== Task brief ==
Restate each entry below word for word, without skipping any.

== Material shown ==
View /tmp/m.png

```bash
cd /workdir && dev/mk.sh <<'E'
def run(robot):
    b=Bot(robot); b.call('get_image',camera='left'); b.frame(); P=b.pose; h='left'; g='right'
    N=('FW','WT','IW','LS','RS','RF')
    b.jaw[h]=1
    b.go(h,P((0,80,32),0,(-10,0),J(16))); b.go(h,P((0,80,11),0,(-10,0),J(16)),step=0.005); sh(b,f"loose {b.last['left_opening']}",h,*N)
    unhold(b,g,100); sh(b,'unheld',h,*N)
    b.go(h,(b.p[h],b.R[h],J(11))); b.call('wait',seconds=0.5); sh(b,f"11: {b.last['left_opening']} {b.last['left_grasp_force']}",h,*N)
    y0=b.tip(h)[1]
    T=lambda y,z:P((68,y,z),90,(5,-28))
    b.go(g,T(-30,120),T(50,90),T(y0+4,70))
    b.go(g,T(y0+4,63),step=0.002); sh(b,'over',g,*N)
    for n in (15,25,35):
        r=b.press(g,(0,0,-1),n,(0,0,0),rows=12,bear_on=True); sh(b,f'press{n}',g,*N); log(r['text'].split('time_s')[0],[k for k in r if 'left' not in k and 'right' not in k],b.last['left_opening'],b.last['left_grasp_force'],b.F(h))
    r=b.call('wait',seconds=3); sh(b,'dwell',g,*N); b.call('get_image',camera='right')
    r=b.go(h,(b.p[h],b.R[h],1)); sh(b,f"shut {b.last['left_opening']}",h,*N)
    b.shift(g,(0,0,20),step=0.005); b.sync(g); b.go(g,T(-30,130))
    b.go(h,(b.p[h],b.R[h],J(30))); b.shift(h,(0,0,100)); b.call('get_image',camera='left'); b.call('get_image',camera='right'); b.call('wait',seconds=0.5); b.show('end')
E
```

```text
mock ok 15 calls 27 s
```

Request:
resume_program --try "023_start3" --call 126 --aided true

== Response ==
View /tmp/m.png

```bash
cd /workdir && dev/mk.sh <<'E'
def run(robot):
    b=Bot(robot); b.call('get_image',camera='left'); b.frame(); P=b.pose; h='left'; g='right'
    N=('FW','WT','IW','LS','RS','RF')
    b.jaw[h]=1
    b.go(h,P((0,80,32),0,(-10,0),J(16))); b.go(h,P((0,80,11),0,(-10,0),J(16)),step=0.005); sh(b,f"loose {b.last['left_opening']}",h,*N)
    unhold(b,g,100); sh(b,'unheld',h,*N)
    b.go(h,(b.p[h],b.R[h],J(11))); b.call('wait',seconds=0.5); sh(b,f"11: {b.last['left_opening']} {b.last['left_grasp_force']}",h,*N)
    y0=b.tip(h)[1]
    T=lambda y,z:P((68,y,z),90,(5,-28))
    b.go(g,T(-30,120),T(50,90),T(y0+4,70))
    b.go(g,T(y0+4,63),step=0.002); sh(b,'over',g,*N)
    for n in (15,25,35):
        r=b.press(g,(0,0,-1),n,(0,0,0),rows=12,bear_on=True); sh(b,f'press{n}',g,*N); log(r['text'].split('time_s')[0],[k for k in r if 'left' not in k and 'right' not in k],b.last['left_opening'],b.last['left_grasp_force'],b.F(h))
    r=b.call('wait',seconds=3); sh(b,'dwell',g,*N); b.call('get_image',camera='right')
    r=b.go(h,(b.p[h],b.R[h],1)); sh(b,f"shut {b.last['left_opening']}",h,*N)
    b.shift(g,(0,0,20),step=0.005); b.sync(g); b.go(g,T(-30,130))
    b.go(h,(b.p[h],b.R[h],J(30))); b.shift(h,(0,0,100)); b.call('get_image',camera='left'); b.call('get_image',camera='right'); b.call('wait',seconds=0.5); b.show('end')
E
```

```text
mock ok 15 calls 27 s
```

Request:
resume_program --try "023_start3" --call 126 --aided true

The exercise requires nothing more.